Anthony Snodgrass, Homer and the Artists:

Text and Picture in Early Greek Art, Cambridge University Press, Cambridge 1998, xii, 186pp,
ISBN 0 521 62022 8 (hb), 0 521 62981 0 (pb)

reviewed by Andrew Erskine

University College,
Dublin

In the tenth book of the Odyssey Odysseus and his companions find themselves trapped in the cave of the Cyclops Polyphemos. After their monstrous host has munched his way through several of his guests, the remainder take action. Odysseus makes a sharp, wooden stake, cutting it from a massive cudgel discovered in the cave; then together with four of his men he plunges the stake into the eye of the drunken, sleeping Polyphemos. But it was not only literature which took the blinding of Polyphemos as its theme; it is also found in art. The scene features on several vases from the mid seventh century BC, the products of workshops in Argos, Athens and the West. Is the coincidence of subject-matter a sign that the artists were familiar with Homer's work? And, furthermore, can it be taken as evidence that the Odyssey was already widely circulated by the first half of the seventh century? The answer to both these questions has usually been a vigorous 'yes'.

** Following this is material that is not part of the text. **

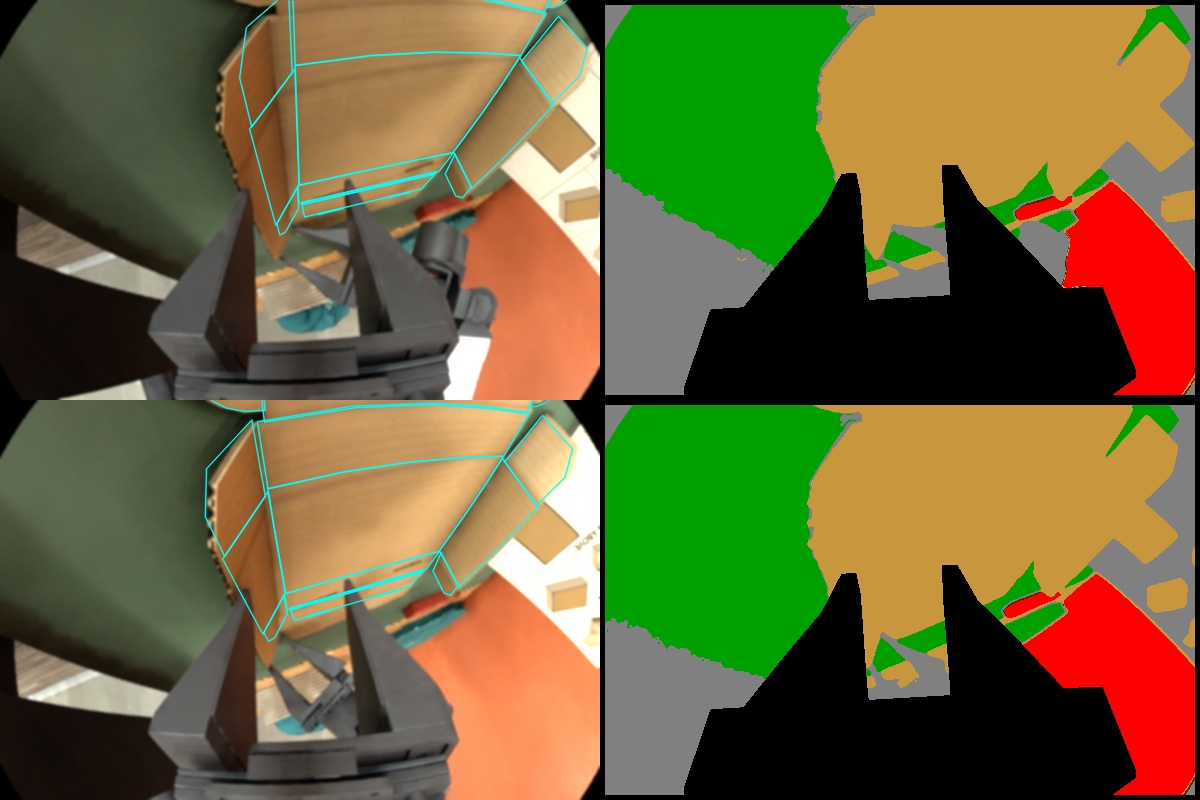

Snodgrass, however, would dissent. His whole book is devoted to proving that not only did early Greek art rarely illustrate Homer, it was rarely even inspired by it. This thesis is not in itself new. It was the subject of an important 1983 article by R.M. Cook, to whom Snodgrass has dedicated the present book, but the case has never before been made with such thoroughness. Concentrating on the eighth and seventh centuries, Snodgrass meticulously studies examples of scenes often thought to be illustrations of Homer. Geometric art, he argues, offers nothing that can be identified as Homeric; indeed there is only one Trojan war scene and that is Ajax's rescue of the body of Achilles, a scene which occurs in neither the Odyssey nor the Iliad. One of the more bizarre apparitions of Geometric art takes the form of a pair of Siamese twins, warriors with two heads, four legs, four arms and one torso, and the subject of some fascinating pages in Snodgrass's book. They were especially popular in early Greek art, and are depicted in about fourteen surviving pictures, but there is no clear sign of Homeric influence here. Twice in the Iliad Nestor does refer to the twins, yet significantly he does not mention their rather striking deformity. It is preferable to understand both the artists and Homer as drawing on the same body of legendary material.

By the mid seventh century figures on vases are beginning to be identified by captions. This at least makes it easier to determine whether the scene is from the Trojan war. Instead of two warriors fighting over a body we can be sure that we are looking at Menelaos and Hektor fighting over the body of Euphorbos, as found on a famous Rhodian plate of the late seventh century, a picture that makes an impressive and appropriate cover for the book. This could very well be an illustration of Iliad book 17 where Menelaos abandons his attempt to strip the dead Euphorbos' corpse when he sees the approaching Hektor. Snodgrass, however, observing various discrepancies between the painting and the poem, suggests that the painting is a representation of an Argive version of the encounter in which Menelaos does successfully strip the corpse. Evidence for this tradition can be found in the shield of Euphorbos in Hera's sanctuary near Argos, supposedly dedicated by Menelaos himself. This is certainly plausible and helps to show that common subject matter is insufficient to prove influence. On the other hand, where a minor character is named, such as 'Odios' in the embassy to Achilles, then we can be more confident that the artist had Homer in mind.

This is a book of enormous learning and subtlety, and its conclusion is surely right, yet at the same time it seems something of a missed opportunity. It is devoted to a negative and tightly-argued thesis, that Homer's epic poems had only minimal influence on early Greek art. Snodgrass is re-thinking early Greek art as he goes, but he is re-thinking it within the restrictions imposed by the very narrow focus of the book as a whole. Thus the positive, for instance the illuminating chapters on synoptic narrative and on composition, can be rather swamped in the relentless negative arguments. Others will now need to work through the implications of his thesis, for example the role that must be assigned to oral tradition and all its local variations. Perhaps it is no coincidence that this book should appear at a time when the literary culture of the recent past is being eroded by an increasing emphasis on the visual.